Un día fuimos a Patones. A Patones de arriba, para ser más precisos. Una ilusión, un pueblo mágico, con leyendas napoleónicas y mitos desde la edad de hierro. Tuvo un rey el que “vendía carguillas de leche en Torrelaguna”. Patones de Uceda, Juan Prietto, 1769. Ecomuseo de la pizarra, arquitectura negra, ejemplo de arquitectura de pizarra de España.
Pude hablar con doña Tomasa, una mujer de 89 años, una mujer que nunca salió de su villa en La Puebla , el punto más lejano de Madrid, el último. Un milagro el paisaje, las casas, los chorizos, el vino y la tortilla. Y la gente.
Navalafuente no es nada. Desde allí fuimos a Pedraza, al castillo de Zuloaga. Y a Manzanares El Real, al castillo de Santillana. Y Guadalix de la Sierra , donde se filmó Bienvenido Mister Marshall, de Luis García Berlanga. Todos los días recorríamos las carreteras en busca de bosques, alturas y secretos. Sigüenza, Alcalá de Henares, Ávila, La Granja de San Ildelfonso, Valdemanco, Miraflores…y por supuesto Madrid, con sus museos, sus cafés, sus rincones míticos, sus parques.
Al hablar de Navalafuente surgen imágenes, nombres, recuerdos de lecturas.

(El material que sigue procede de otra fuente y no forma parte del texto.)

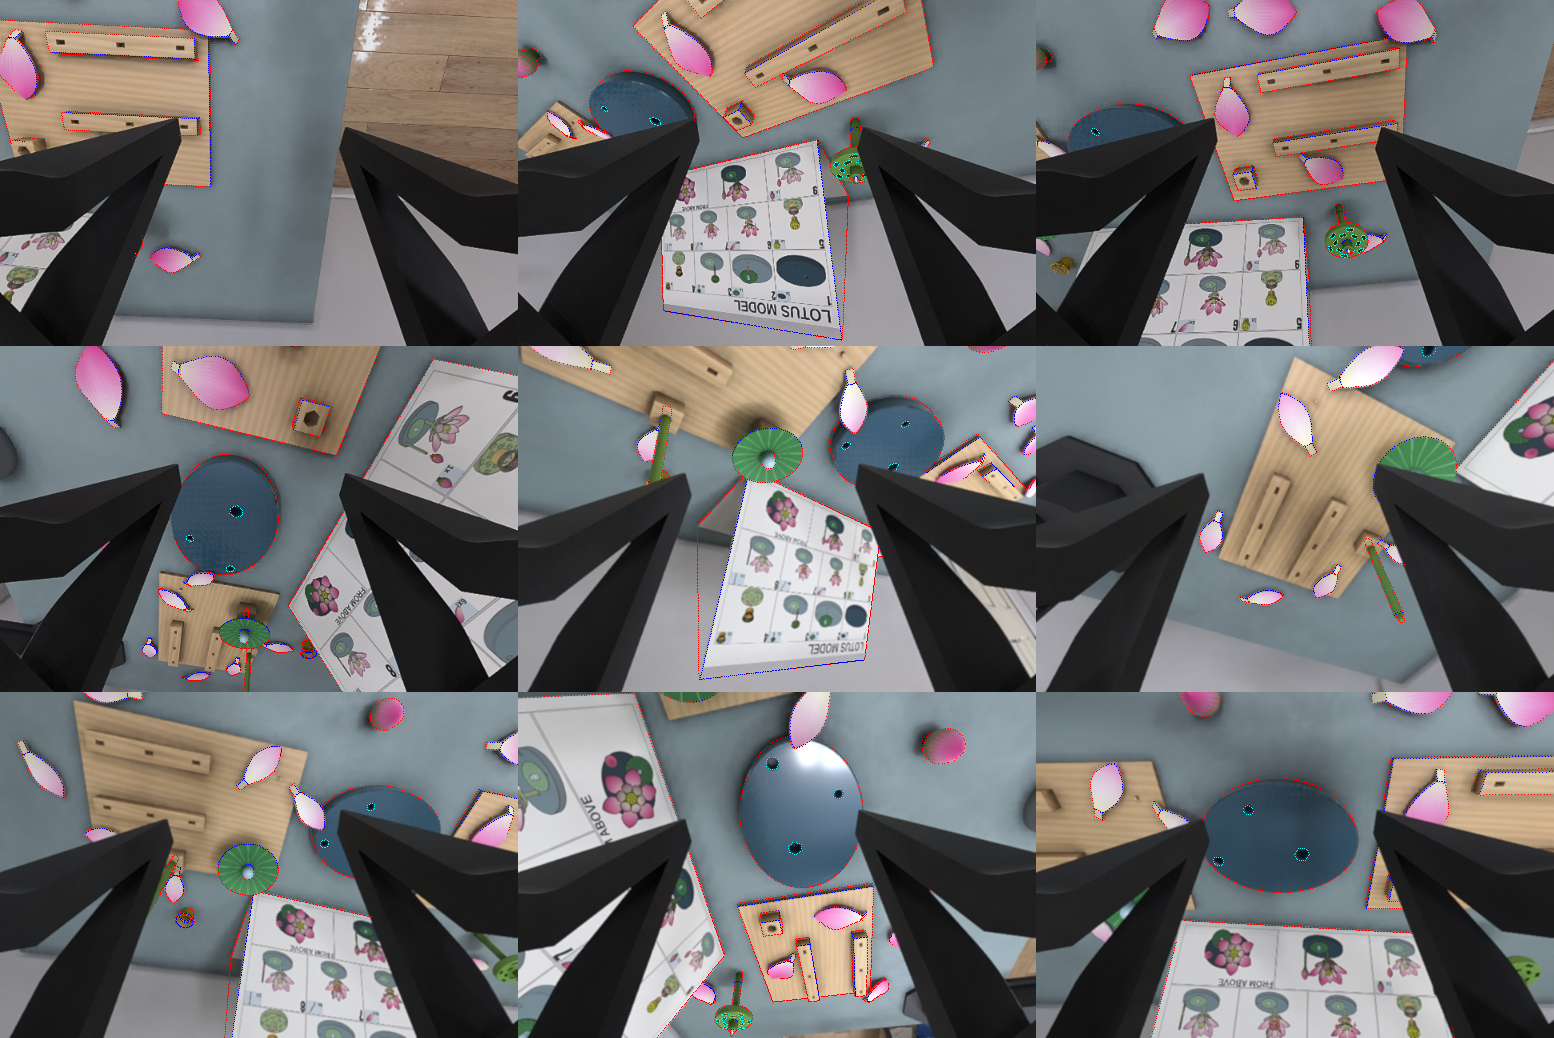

Vicente Alexandre, Santiago Ramón y Cajal, Cervantes, Santa Teresa, San Juan de la Cruz , Gabriel Miró, Clarín, Jovellanos, María Rosa Lida, la Catedral de Santa María de Sigüenza, Miguel Delibes, Gloria Fuertes, Pedro Salinas, José Hierro…
Ahora estoy en Rascafría, en el Monasterio del Paular. En La Cabrera recorremos el Convento de San Antonio con un monje argentino. Anoté en mi libreta una calle de Madrid: Calle de la Melancolía Alta. Recuerdo un gorro calañés en una sombrerería de la Plaza Mayor , unos buñuelos de viento de Casa Mira, fundada en 1842. Recuerdo el restaurante El Botín de 1725, el más antiguo del mundo. Sé bien, como señaló Fernando Pessoa, que “…los viajes son los viajeros. Lo que vemos no es lo que vemos, sino lo que somos”. También viene a mi memoria el Monasterio de San Pelayo de Ante-Altares de Santiago de Compostela. Y el Hotel Maycar, don Marcelino y doña Carmen. El Derby y Miguel Anxo Fernán Vello y el restaurante Vila, en Puerto de Lorbé. Y la Plaza del Obradoiro. Y don Roberto Lamas, un caballero español al borde de la mar. Está claro que cada hombre lleva en su mente una ciudad, un bosque, una mujer, hecha sólo de diferencias, sin figuras ni formas. Todos los viajes son partidas; jamás se regresa, jamás podremos explicar ese otro viaje iniciático.
La belleza crea amor, escribió Lisias. Navalafuente, la otra España que hay en mí.